We took this time to spend walking around Casablanca, and see what we could see. The city was drab at best, wanting a nice cleaning and very active, though, not overly chaotic. We had read that the city was a epicenter of sorts for business with not much to do otherwise, and the hotel prices reflected this, as they were quite high, this being the reason we did not stay here. There was a nice tram system, and the few people we interacted with while here were friendly enough.

Fuji GF670

Kodak Portra 160

I bought some bread and coke while here, and my lady got some of the same, and we headed back to the train station after about 2 hours walk in the city. The train station was pretty busy, and fairly ruleless, which I've found most train stations in these types of places to be, which is much nicer than a station with massive amount of rules.

Fuji GF670

Kodak Portra 160

Fuji Gf670

Portra 160

Fuji GF670

Fuji Pro400H

After a four hour train ride, we arrived in Marrakech around 7 or 8, sometime when it was dark, who knows, evening time. Our Riad was a few miles from the train station, and though we were told "there is no way to walk here, get a cab" we decided to leg it anyway. The walk took about an hour and a half, and was not bad. It did take about 30 more minutes to actually find out place, as nothing was labelled and it was on some weird back road. Some old gent helped us find it and he was given a handful of coins, that was a thanks you. 

Riad La Porte Rouge

Fuji GF670

Fuji Pro 400h

We spent the evening walking around a little bit, but after a day of travel, we stayed in our room. The Riad we stayed in was one of the nicest places we have ever stayed on our many travels. The staff was friendly, attentive, and not overbearing, nor too far away when we needed. I would suggest staying here if you ever feel the need to go to Marrakech.

The next day we ventured out into the market, which was a whole other world. Tight alleys, lots of people, chaos, and the worst of it was scooters everywhere. I was expecting a lot more from Morocco, I suppose that would be because I hold Muslim countries to the standard that Egypt and to a lesser extent, Turkey have set for me. I must say, I was a bit let down. While there were a lot of friendly people, most of them seemed overly rude or just wanted something from us. And while I understand that they have lives and businesses to run, I do not need a t-shirt from every single person selling a t-shirt, I do not need a cell phone from everyone selling a cell phone. 

The Market

Fuji GF670

Fuji Astia

Fuji GF670

Fuji Astia

Fuji GF670

Fuji Astia

The whole day in the market was a long walk, with lots to see. I enjoy the large market atmosphere, usually, the hustle and bustle, and the way that other's lives are different from ours. I think we had pizza that day.

The following day we arranged to take a mini-bus to the desert to see the D'ouzoud Wasserfall, which is the largest waterfall in Northern Africa. The ride was about 3 hours or so, and was not that bad. Upon our arrival, we were approached by someone who just started to walk us in the direction of the falls, and was telling us things. He slipped in "oh, if you like it, it will be 50 or 60 dirhams a person". He was a tour guide, which was fine, but he didnt even give us the option to not take his tour. We walked away and went where we felt the falls were. They were not hard to find. 
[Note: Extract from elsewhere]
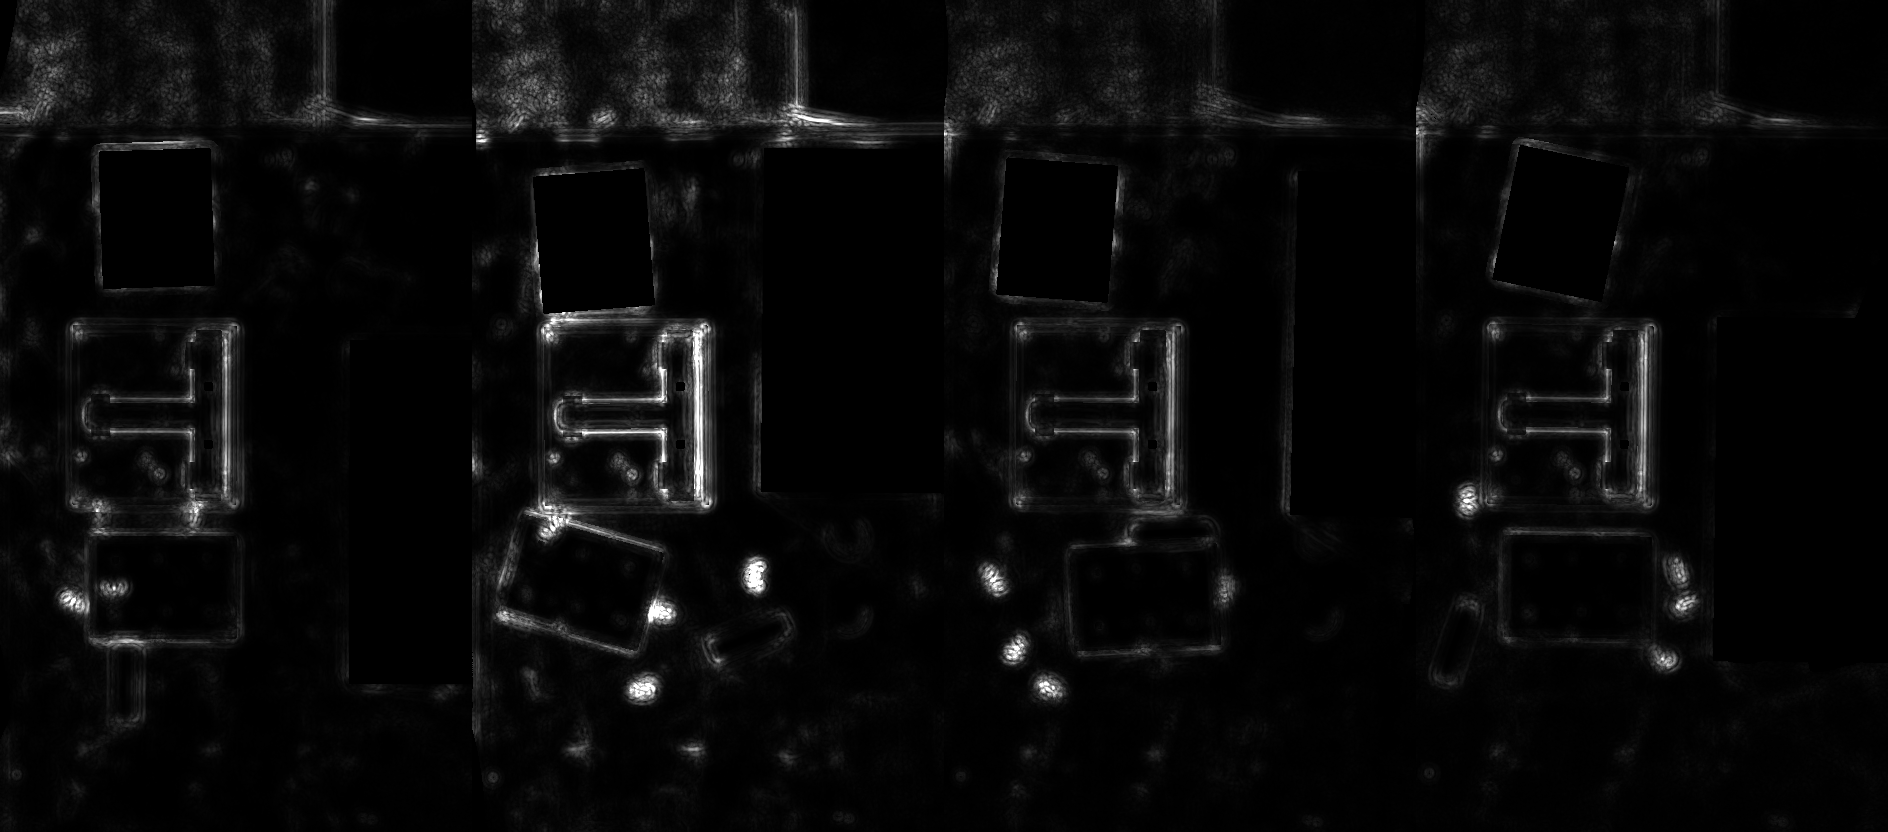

The guide, who we naturally ran into a few times more, as there were few groups, and we were all going to the same area, would not look or talk to us. It was strange. 

The falls were a decent sight, but not the best, after one sees Iguacu, not much compares. 

Fuji GF670

Fuji Pro160c

Fuji GF670

Fuji Pro160c

To get to the falls, you walk along the river to the top of the falls, where there is a precarious overlook with no railing, then you walk down the hill, crevace, mountain, hold, whatever term is used. At the bottom, there is a bunch of camps that one can camp at, there is a small restaurant as well. You then walk to the base of the falls where there is a pool and some paddle boats. You can pay a Euro to ride in the boats, or just walk across. We just walked across. 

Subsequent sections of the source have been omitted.